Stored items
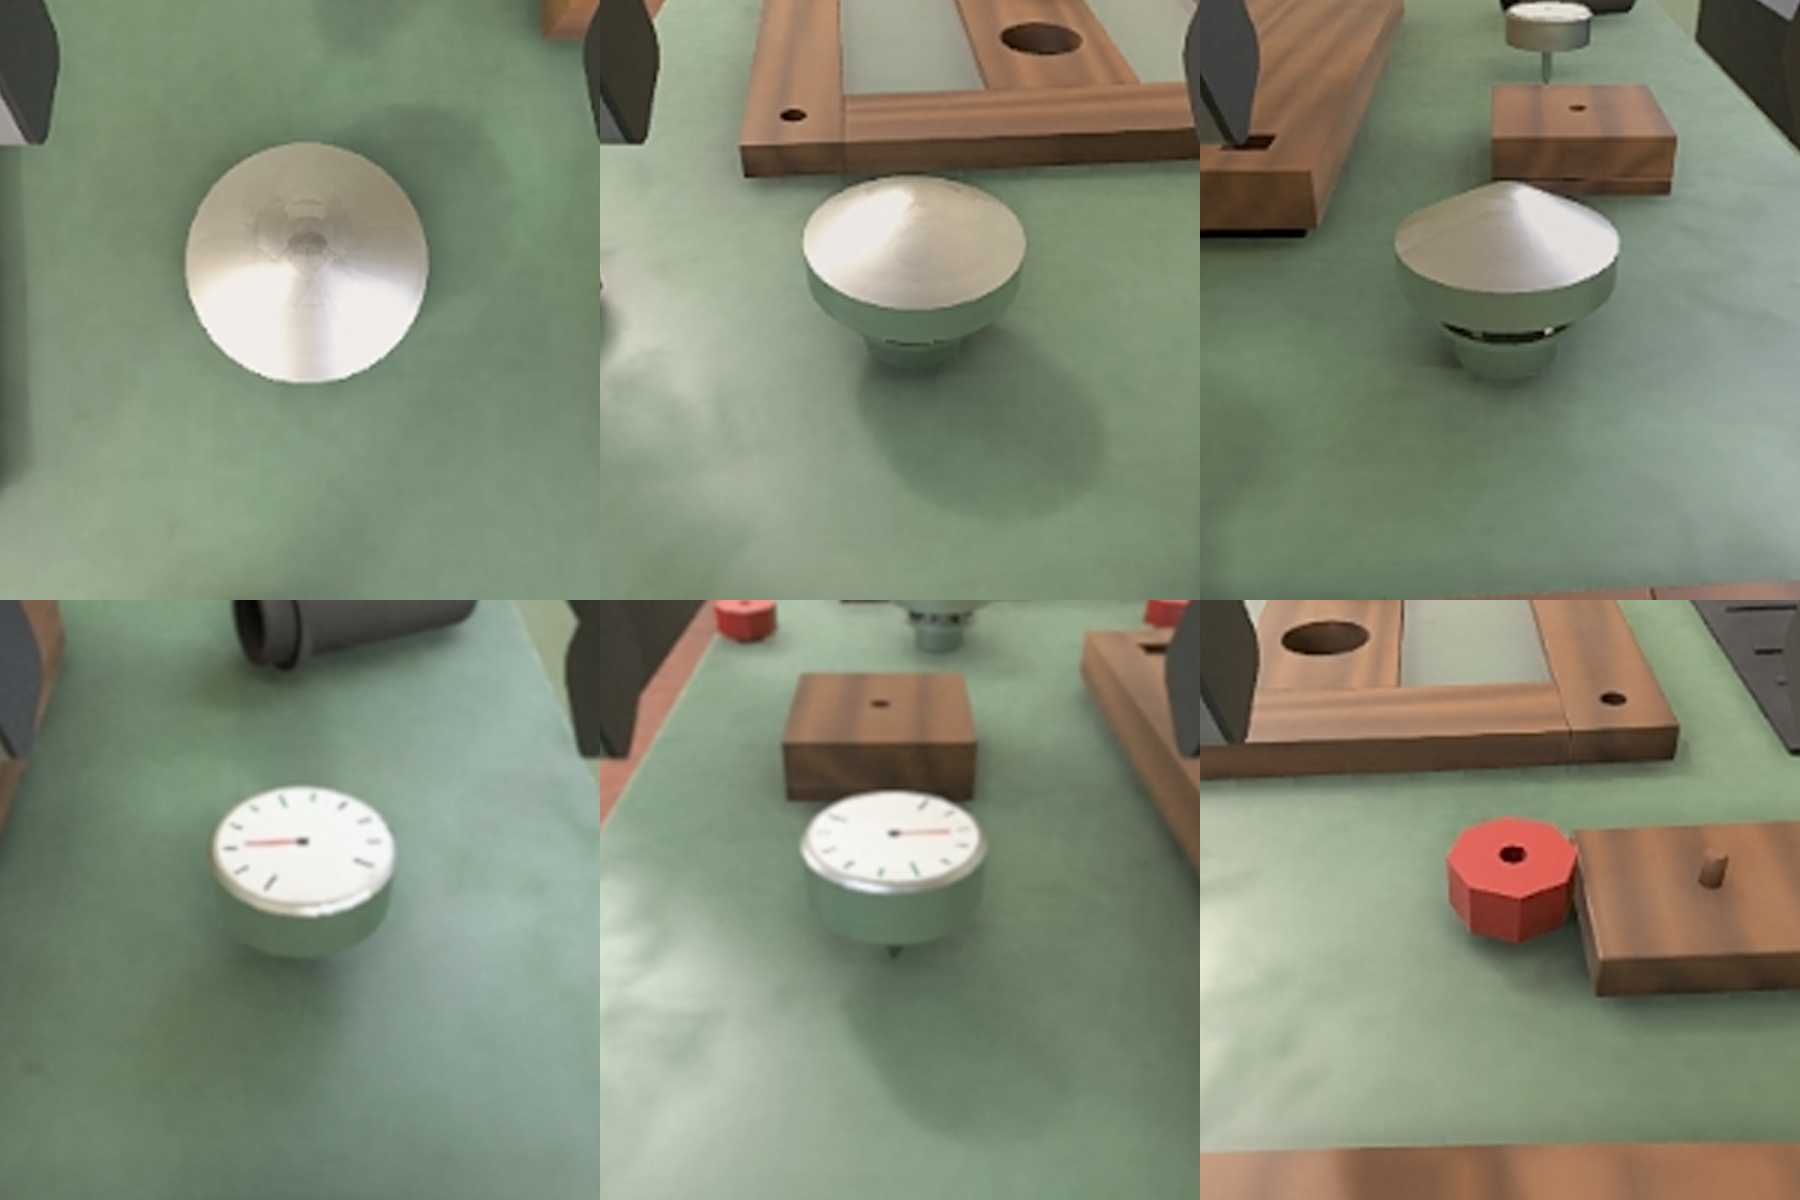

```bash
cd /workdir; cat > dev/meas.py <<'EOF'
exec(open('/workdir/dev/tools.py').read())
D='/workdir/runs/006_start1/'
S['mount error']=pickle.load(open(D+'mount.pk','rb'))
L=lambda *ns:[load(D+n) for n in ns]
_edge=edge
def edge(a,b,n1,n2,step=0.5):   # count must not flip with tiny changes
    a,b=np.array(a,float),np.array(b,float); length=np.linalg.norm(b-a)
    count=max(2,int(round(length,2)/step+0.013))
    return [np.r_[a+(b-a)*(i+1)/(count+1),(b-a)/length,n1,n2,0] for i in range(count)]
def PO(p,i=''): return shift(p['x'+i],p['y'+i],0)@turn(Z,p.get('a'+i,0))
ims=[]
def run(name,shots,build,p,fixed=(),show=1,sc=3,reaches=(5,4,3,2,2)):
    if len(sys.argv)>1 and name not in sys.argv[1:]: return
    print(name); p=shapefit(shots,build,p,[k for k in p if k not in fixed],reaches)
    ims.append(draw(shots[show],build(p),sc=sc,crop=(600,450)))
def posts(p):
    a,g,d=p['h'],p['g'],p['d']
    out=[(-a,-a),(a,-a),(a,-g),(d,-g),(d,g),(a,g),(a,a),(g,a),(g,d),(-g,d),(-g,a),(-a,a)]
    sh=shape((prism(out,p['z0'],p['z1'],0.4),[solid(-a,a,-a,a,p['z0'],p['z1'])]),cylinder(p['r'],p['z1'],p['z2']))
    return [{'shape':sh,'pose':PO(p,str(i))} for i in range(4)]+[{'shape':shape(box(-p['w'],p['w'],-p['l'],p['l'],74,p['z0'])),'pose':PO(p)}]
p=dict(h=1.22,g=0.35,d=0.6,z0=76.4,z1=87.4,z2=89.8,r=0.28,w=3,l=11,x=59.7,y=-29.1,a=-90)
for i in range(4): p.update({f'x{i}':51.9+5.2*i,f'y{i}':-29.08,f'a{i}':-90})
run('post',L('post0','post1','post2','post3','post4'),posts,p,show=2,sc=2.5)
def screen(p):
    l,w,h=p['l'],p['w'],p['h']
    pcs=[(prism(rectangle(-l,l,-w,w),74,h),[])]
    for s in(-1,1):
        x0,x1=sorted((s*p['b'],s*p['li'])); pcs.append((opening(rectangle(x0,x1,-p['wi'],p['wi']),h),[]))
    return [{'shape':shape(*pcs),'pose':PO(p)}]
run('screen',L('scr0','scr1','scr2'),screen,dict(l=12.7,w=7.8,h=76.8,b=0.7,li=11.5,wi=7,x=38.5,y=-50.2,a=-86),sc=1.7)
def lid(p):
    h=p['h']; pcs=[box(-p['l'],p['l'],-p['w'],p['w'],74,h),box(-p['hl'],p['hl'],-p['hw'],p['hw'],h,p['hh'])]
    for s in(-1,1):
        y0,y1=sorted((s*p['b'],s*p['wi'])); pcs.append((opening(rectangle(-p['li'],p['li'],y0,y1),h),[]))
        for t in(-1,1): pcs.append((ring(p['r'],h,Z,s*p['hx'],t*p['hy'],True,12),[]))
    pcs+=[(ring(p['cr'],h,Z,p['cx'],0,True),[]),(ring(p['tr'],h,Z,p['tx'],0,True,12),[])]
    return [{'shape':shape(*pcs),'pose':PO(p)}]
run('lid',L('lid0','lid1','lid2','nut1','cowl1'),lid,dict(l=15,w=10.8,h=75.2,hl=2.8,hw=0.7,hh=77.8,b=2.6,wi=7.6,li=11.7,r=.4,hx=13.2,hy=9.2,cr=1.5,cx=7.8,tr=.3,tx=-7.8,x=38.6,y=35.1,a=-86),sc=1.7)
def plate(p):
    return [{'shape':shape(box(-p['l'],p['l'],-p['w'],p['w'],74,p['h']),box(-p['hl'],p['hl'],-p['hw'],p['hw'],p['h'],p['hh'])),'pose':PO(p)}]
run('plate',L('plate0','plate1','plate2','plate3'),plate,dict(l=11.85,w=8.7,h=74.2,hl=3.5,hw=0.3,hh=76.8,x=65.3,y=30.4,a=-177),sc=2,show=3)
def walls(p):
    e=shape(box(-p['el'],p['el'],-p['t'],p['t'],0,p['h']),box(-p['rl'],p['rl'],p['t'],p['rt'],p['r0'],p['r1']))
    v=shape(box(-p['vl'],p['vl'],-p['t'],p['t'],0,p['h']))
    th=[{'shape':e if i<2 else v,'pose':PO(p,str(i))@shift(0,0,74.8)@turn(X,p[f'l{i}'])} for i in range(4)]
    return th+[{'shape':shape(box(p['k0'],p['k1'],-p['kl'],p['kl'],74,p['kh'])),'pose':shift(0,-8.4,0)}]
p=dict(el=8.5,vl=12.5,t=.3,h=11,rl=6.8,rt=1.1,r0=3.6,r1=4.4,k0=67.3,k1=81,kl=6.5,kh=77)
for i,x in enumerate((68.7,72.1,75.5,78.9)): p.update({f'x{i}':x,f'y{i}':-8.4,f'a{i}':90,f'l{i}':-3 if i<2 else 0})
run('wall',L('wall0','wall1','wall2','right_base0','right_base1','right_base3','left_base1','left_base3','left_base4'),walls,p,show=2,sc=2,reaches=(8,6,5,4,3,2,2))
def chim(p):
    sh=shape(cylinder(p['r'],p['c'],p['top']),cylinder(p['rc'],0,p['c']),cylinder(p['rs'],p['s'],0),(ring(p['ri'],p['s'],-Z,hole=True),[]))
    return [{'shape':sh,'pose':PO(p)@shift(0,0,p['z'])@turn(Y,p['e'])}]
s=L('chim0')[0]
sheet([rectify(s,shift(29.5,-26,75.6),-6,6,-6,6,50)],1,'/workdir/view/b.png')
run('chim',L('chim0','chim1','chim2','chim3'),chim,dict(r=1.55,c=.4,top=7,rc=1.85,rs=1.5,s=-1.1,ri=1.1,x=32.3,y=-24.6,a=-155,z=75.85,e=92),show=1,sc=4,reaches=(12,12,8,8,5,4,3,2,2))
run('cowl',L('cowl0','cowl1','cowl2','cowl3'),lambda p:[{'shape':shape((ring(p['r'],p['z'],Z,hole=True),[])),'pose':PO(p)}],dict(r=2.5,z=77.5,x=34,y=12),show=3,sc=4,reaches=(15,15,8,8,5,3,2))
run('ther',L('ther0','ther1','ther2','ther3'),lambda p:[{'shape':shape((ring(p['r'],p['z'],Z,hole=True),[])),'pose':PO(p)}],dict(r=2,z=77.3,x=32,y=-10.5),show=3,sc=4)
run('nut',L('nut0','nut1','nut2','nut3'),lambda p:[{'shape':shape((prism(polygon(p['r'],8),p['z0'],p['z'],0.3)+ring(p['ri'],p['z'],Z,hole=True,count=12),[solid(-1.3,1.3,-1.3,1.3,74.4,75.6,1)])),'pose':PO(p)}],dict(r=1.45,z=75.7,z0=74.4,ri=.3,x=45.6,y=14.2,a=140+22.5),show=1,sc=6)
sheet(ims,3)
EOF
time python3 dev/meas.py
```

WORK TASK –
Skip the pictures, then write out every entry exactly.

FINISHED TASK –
```bash
cd /workdir; cat > dev/meas.py <<'EOF'
exec(open('/workdir/dev/tools.py').read())
D='/workdir/runs/006_start1/'
S['mount error']=pickle.load(open(D+'mount.pk','rb'))
L=lambda *ns:[load(D+n) for n in ns]
_edge=edge
def edge(a,b,n1,n2,step=0.5):   # count must not flip with tiny changes
    a,b=np.array(a,float),np.array(b,float); length=np.linalg.norm(b-a)
    count=max(2,int(round(length,2)/step+0.013))
    return [np.r_[a+(b-a)*(i+1)/(count+1),(b-a)/length,n1,n2,0] for i in range(count)]
def PO(p,i=''): return shift(p['x'+i],p['y'+i],0)@turn(Z,p.get('a'+i,0))
ims=[]
def run(name,shots,build,p,fixed=(),show=1,sc=3,reaches=(5,4,3,2,2)):
    if len(sys.argv)>1 and name not in sys.argv[1:]: return
    print(name); p=shapefit(shots,build,p,[k for k in p if k not in fixed],reaches)
    ims.append(draw(shots[show],build(p),sc=sc,crop=(600,450)))
def posts(p):
    a,g,d=p['h'],p['g'],p['d']
    out=[(-a,-a),(a,-a),(a,-g),(d,-g),(d,g),(a,g),(a,a),(g,a),(g,d),(-g,d),(-g,a),(-a,a)]
    sh=shape((prism(out,p['z0'],p['z1'],0.4),[solid(-a,a,-a,a,p['z0'],p['z1'])]),cylinder(p['r'],p['z1'],p['z2']))
    return [{'shape':sh,'pose':PO(p,str(i))} for i in range(4)]+[{'shape':shape(box(-p['w'],p['w'],-p['l'],p['l'],74,p['z0'])),'pose':PO(p)}]
p=dict(h=1.22,g=0.35,d=0.6,z0=76.4,z1=87.4,z2=89.8,r=0.28,w=3,l=11,x=59.7,y=-29.1,a=-90)
for i in range(4): p.update({f'x{i}':51.9+5.2*i,f'y{i}':-29.08,f'a{i}':-90})
run('post',L('post0','post1','post2','post3','post4'),posts,p,show=2,sc=2.5)
def screen(p):
    l,w,h=p['l'],p['w'],p['h']
    pcs=[(prism(rectangle(-l,l,-w,w),74,h),[])]
    for s in(-1,1):
        x0,x1=sorted((s*p['b'],s*p['li'])); pcs.append((opening(rectangle(x0,x1,-p['wi'],p['wi']),h),[]))
    return [{'shape':shape(*pcs),'pose':PO(p)}]
run('screen',L('scr0','scr1','scr2'),screen,dict(l=12.7,w=7.8,h=76.8,b=0.7,li=11.5,wi=7,x=38.5,y=-50.2,a=-86),sc=1.7)
def lid(p):
    h=p['h']; pcs=[box(-p['l'],p['l'],-p['w'],p['w'],74,h),box(-p['hl'],p['hl'],-p['hw'],p['hw'],h,p['hh'])]
    for s in(-1,1):
        y0,y1=sorted((s*p['b'],s*p['wi'])); pcs.append((opening(rectangle(-p['li'],p['li'],y0,y1),h),[]))
        for t in(-1,1): pcs.append((ring(p['r'],h,Z,s*p['hx'],t*p['hy'],True,12),[]))
    pcs+=[(ring(p['cr'],h,Z,p['cx'],0,True),[]),(ring(p['tr'],h,Z,p['tx'],0,True,12),[])]
    return [{'shape':shape(*pcs),'pose':PO(p)}]
run('lid',L('lid0','lid1','lid2','nut1','cowl1'),lid,dict(l=15,w=10.8,h=75.2,hl=2.8,hw=0.7,hh=77.8,b=2.6,wi=7.6,li=11.7,r=.4,hx=13.2,hy=9.2,cr=1.5,cx=7.8,tr=.3,tx=-7.8,x=38.6,y=35.1,a=-86),sc=1.7)
def plate(p):
    return [{'shape':shape(box(-p['l'],p['l'],-p['w'],p['w'],74,p['h']),box(-p['hl'],p['hl'],-p['hw'],p['hw'],p['h'],p['hh'])),'pose':PO(p)}]
run('plate',L('plate0','plate1','plate2','plate3'),plate,dict(l=11.85,w=8.7,h=74.2,hl=3.5,hw=0.3,hh=76.8,x=65.3,y=30.4,a=-177),sc=2,show=3)
def walls(p):
    e=shape(box(-p['el'],p['el'],-p['t'],p['t'],0,p['h']),box(-p['rl'],p['rl'],p['t'],p['rt'],p['r0'],p['r1']))
    v=shape(box(-p['vl'],p['vl'],-p['t'],p['t'],0,p['h']))
    th=[{'shape':e if i<2 else v,'pose':PO(p,str(i))@shift(0,0,74.8)@turn(X,p[f'l{i}'])} for i in range(4)]
    return th+[{'shape':shape(box(p['k0'],p['k1'],-p['kl'],p['kl'],74,p['kh'])),'pose':shift(0,-8.4,0)}]
p=dict(el=8.5,vl=12.5,t=.3,h=11,rl=6.8,rt=1.1,r0=3.6,r1=4.4,k0=67.3,k1=81,kl=6.5,kh=77)
for i,x in enumerate((68.7,72.1,75.5,78.9)): p.update({f'x{i}':x,f'y{i}':-8.4,f'a{i}':90,f'l{i}':-3 if i<2 else 0})
run('wall',L('wall0','wall1','wall2','right_base0','right_base1','right_base3','left_base1','left_base3','left_base4'),walls,p,show=2,sc=2,reaches=(8,6,5,4,3,2,2))
def chim(p):
    sh=shape(cylinder(p['r'],p['c'],p['top']),cylinder(p['rc'],0,p['c']),cylinder(p['rs'],p['s'],0),(ring(p['ri'],p['s'],-Z,hole=True),[]))
    return [{'shape':sh,'pose':PO(p)@shift(0,0,p['z'])@turn(Y,p['e'])}]
s=L('chim0')[0]
sheet([rectify(s,shift(29.5,-26,75.6),-6,6,-6,6,50)],1,'/workdir/view/b.png')
run('chim',L('chim0','chim1','chim2','chim3'),chim,dict(r=1.55,c=.4,top=7,rc=1.85,rs=1.5,s=-1.1,ri=1.1,x=32.3,y=-24.6,a=-155,z=75.85,e=92),show=1,sc=4,reaches=(12,12,8,8,5,4,3,2,2))
run('cowl',L('cowl0','cowl1','cowl2','cowl3'),lambda p:[{'shape':shape((ring(p['r'],p['z'],Z,hole=True),[])),'pose':PO(p)}],dict(r=2.5,z=77.5,x=34,y=12),show=3,sc=4,reaches=(15,15,8,8,5,3,2))
run('ther',L('ther0','ther1','ther2','ther3'),lambda p:[{'shape':shape((ring(p['r'],p['z'],Z,hole=True),[])),'pose':PO(p)}],dict(r=2,z=77.3,x=32,y=-10.5),show=3,sc=4)
run('nut',L('nut0','nut1','nut2','nut3'),lambda p:[{'shape':shape((prism(polygon(p['r'],8),p['z0'],p['z'],0.3)+ring(p['ri'],p['z'],Z,hole=True,count=12),[solid(-1.3,1.3,-1.3,1.3,74.4,75.6,1)])),'pose':PO(p)}],dict(r=1.45,z=75.7,z0=74.4,ri=.3,x=45.6,y=14.2,a=140+22.5),show=1,sc=6)
sheet(ims,3)
EOF
time python3 dev/meas.py
```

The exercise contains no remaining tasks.